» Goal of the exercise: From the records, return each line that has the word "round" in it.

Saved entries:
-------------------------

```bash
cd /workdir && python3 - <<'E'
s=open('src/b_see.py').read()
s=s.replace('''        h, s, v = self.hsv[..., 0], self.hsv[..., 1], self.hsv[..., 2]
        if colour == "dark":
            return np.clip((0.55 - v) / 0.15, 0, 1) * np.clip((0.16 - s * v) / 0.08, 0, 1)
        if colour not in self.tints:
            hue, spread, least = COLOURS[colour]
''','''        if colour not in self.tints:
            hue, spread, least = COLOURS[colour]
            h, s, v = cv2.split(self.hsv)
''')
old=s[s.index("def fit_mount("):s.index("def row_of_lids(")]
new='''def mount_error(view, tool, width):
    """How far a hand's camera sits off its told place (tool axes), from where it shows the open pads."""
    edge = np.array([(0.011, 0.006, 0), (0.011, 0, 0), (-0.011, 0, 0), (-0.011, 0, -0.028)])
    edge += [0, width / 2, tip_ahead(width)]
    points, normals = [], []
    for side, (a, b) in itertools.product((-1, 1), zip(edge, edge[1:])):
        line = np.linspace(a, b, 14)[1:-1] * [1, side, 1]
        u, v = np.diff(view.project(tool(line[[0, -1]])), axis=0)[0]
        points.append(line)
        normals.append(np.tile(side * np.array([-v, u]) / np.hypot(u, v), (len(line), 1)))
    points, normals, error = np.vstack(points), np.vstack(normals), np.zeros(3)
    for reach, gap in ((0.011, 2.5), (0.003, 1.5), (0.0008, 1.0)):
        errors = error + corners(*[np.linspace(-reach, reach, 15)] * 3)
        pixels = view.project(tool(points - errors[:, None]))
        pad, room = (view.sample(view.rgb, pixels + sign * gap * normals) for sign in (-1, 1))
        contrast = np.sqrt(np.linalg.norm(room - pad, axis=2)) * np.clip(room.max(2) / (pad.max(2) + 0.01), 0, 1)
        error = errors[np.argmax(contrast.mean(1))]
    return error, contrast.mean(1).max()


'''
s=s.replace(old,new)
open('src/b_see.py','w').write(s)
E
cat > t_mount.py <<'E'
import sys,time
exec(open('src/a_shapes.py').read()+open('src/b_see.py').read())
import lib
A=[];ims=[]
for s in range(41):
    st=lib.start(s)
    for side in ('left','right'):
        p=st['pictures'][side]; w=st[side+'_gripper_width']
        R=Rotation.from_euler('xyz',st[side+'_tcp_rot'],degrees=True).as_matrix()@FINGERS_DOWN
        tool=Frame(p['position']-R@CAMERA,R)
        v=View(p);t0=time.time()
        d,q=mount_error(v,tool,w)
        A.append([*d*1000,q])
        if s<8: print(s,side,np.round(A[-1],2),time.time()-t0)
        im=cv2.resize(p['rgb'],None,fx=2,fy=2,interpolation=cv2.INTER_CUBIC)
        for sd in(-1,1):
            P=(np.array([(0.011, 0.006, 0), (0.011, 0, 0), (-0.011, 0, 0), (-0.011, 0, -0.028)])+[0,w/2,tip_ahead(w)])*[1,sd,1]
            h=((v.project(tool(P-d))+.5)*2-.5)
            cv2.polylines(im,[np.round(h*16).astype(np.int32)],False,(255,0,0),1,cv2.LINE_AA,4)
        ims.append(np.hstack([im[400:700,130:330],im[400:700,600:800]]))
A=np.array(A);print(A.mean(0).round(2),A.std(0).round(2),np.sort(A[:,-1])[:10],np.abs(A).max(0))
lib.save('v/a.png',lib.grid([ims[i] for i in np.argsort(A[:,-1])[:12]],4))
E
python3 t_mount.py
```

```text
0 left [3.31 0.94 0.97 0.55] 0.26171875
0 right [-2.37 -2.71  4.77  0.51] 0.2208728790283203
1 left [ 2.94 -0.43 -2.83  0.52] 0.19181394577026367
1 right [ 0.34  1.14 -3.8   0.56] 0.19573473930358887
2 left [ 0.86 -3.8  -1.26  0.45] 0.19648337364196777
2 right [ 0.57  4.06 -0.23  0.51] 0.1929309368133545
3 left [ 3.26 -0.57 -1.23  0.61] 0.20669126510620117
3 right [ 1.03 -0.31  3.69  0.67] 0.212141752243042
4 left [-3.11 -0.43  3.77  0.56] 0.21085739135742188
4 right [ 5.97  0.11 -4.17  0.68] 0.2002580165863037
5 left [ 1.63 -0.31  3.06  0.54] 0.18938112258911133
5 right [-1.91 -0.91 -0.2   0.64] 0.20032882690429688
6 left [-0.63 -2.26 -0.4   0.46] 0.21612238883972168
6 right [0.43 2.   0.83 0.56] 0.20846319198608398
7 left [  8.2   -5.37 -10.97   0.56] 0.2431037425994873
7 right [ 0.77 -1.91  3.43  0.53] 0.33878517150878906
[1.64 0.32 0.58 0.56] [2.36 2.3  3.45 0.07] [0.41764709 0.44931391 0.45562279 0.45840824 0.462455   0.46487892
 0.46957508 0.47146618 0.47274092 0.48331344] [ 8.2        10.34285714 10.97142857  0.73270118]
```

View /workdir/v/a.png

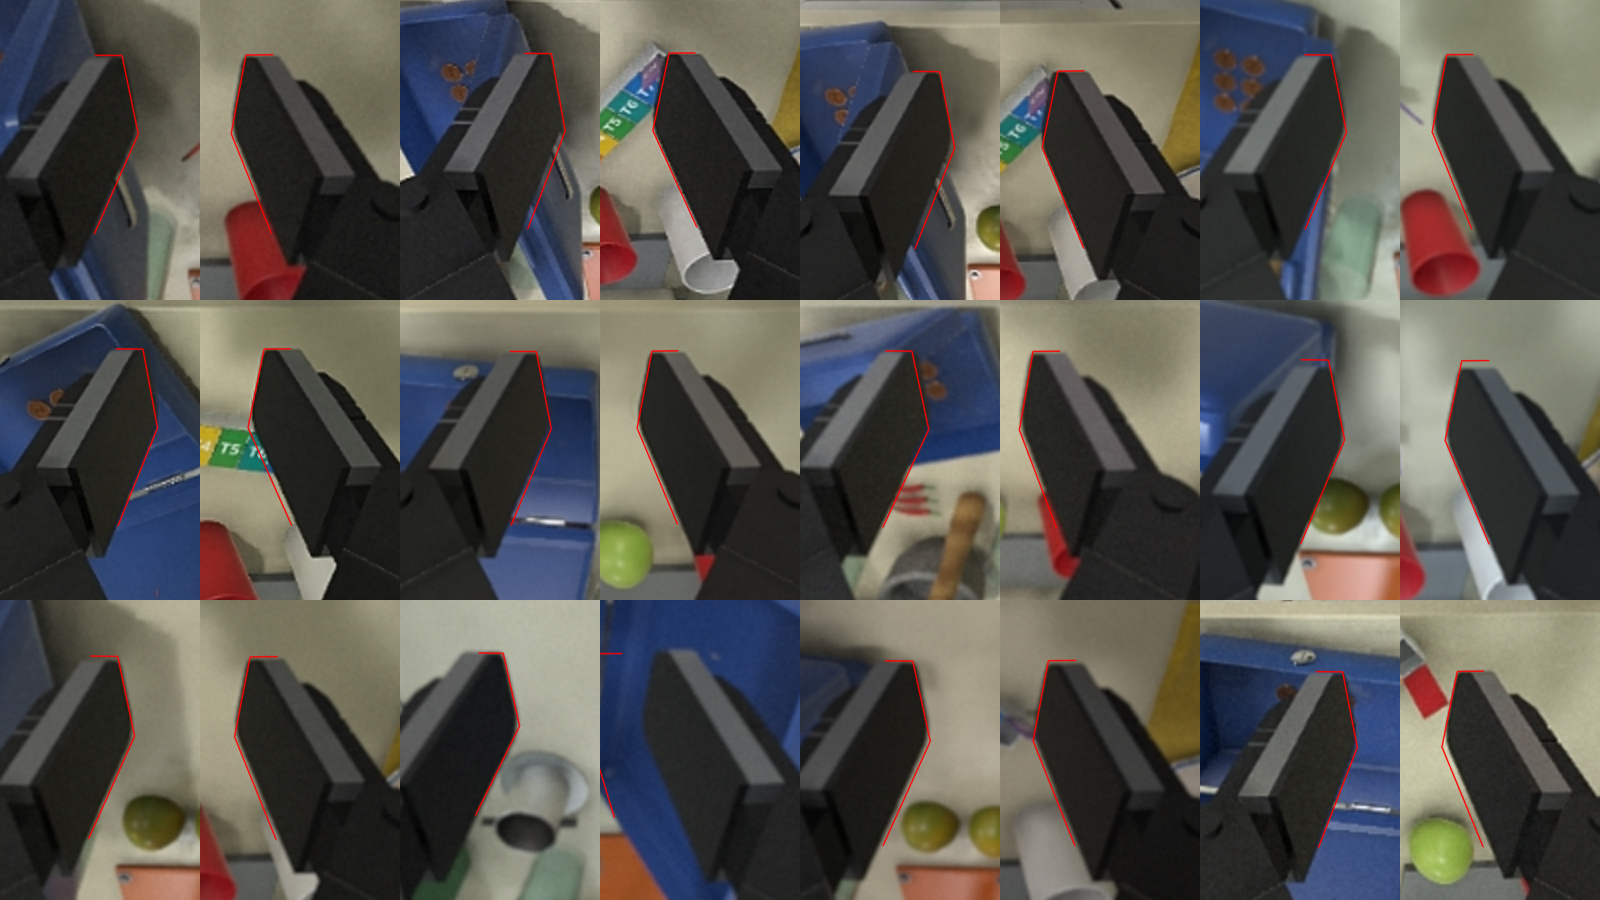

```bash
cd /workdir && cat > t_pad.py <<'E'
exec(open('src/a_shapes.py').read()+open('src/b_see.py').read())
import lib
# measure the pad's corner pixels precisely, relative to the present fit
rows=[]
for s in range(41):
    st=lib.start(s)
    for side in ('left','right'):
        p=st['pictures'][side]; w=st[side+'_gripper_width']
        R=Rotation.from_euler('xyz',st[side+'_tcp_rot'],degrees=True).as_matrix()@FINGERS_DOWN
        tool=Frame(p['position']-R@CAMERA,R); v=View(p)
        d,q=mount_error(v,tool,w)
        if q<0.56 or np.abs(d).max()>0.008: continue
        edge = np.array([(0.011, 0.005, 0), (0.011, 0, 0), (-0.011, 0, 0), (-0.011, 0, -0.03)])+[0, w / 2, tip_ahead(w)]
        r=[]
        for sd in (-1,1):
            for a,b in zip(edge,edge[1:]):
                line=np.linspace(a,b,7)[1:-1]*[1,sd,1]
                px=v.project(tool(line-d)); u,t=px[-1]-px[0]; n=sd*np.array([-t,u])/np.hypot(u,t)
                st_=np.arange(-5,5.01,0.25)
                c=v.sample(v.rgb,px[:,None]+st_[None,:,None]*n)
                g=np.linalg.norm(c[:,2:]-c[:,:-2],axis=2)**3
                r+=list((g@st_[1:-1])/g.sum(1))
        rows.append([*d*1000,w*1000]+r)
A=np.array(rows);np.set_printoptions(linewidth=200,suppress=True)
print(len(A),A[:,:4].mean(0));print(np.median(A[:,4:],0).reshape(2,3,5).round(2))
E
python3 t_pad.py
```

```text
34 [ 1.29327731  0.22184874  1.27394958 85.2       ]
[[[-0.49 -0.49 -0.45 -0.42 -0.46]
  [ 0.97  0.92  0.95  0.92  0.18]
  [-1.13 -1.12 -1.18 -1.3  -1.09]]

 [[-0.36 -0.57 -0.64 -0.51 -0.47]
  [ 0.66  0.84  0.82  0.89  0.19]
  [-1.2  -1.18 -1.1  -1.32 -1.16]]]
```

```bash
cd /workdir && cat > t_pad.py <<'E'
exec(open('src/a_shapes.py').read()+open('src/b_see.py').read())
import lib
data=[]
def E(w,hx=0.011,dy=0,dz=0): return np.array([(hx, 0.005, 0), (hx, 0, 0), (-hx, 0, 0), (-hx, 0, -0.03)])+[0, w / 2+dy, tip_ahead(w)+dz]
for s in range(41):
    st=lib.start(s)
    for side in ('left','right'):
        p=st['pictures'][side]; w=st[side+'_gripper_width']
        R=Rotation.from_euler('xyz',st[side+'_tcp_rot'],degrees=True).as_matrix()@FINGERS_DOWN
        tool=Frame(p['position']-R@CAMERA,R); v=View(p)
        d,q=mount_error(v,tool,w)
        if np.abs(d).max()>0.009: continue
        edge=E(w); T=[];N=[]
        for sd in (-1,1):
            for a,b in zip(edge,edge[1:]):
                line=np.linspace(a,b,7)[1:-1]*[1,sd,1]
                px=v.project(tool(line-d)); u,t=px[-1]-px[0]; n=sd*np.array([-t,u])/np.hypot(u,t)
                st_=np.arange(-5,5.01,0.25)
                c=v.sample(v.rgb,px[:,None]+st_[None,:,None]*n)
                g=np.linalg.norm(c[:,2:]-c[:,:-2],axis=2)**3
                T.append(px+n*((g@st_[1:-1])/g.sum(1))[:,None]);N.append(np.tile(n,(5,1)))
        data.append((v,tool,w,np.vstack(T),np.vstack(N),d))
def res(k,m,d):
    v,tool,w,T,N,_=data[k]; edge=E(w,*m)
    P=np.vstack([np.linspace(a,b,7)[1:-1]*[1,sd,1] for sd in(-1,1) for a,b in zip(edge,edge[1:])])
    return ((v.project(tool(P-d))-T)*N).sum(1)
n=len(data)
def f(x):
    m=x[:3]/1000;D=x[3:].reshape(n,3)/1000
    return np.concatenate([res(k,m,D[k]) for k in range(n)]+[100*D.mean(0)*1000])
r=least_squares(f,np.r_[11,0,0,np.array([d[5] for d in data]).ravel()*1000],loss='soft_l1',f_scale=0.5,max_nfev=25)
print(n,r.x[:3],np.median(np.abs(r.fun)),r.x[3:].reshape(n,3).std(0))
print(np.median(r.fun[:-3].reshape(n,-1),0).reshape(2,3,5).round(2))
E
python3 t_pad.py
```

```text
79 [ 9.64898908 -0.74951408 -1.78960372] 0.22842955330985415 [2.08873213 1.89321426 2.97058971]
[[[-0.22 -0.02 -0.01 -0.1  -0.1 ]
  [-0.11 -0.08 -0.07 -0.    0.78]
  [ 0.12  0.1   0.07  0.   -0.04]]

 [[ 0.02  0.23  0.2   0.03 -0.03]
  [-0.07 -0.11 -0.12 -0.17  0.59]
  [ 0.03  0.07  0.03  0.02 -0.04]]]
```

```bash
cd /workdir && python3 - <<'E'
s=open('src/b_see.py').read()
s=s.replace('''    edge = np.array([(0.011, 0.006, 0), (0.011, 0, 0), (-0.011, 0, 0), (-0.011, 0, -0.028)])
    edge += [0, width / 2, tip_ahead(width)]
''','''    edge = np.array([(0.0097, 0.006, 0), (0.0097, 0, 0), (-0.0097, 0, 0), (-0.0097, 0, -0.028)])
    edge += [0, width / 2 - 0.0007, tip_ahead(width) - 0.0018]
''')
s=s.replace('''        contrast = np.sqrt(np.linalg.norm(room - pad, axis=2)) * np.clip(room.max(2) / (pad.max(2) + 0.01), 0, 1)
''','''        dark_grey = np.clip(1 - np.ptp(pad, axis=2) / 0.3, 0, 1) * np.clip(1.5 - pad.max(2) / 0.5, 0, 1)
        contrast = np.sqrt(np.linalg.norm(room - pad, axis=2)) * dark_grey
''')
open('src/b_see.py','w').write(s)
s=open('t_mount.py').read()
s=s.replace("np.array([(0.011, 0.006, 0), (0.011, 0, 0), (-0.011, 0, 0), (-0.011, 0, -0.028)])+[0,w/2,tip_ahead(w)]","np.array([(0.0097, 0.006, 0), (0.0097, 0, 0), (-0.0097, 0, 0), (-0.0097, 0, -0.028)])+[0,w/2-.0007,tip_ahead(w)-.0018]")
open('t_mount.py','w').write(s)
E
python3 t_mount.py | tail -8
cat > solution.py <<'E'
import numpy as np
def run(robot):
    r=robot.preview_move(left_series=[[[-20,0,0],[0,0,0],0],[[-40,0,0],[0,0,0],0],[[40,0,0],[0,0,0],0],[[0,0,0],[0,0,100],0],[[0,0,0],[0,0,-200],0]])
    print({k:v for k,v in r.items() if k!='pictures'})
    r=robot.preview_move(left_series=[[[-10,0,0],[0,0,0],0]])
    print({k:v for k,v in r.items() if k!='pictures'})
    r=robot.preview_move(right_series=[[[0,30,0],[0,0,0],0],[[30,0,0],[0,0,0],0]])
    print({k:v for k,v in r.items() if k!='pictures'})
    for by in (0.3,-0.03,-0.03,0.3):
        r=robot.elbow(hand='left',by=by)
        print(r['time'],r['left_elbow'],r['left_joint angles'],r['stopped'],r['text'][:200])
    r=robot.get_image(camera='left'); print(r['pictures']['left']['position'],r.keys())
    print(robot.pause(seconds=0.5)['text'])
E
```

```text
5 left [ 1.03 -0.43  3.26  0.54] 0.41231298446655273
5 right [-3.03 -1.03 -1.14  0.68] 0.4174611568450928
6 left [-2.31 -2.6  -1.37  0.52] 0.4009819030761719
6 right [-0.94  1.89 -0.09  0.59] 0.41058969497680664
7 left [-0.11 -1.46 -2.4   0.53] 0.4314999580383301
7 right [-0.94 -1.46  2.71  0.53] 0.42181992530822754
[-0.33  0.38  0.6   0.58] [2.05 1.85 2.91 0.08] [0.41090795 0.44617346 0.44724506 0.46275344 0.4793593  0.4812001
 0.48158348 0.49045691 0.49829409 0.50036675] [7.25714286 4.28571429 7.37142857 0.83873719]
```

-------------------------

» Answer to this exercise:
        if s<8: print(s,side,np.round(A[-1],2),time.time()-t0)
            cv2.polylines(im,[np.round(h*16).astype(np.int32)],False,(255,0,0),1,cv2.LINE_AA,4)
A=np.array(A);print(A.mean(0).round(2),A.std(0).round(2),np.sort(A[:,-1])[:10],np.abs(A).max(0))
print(len(A),A[:,:4].mean(0));print(np.median(A[:,4:],0).reshape(2,3,5).round(2))
print(np.median(r.fun[:-3].reshape(n,-1),0).reshape(2,3,5).round(2))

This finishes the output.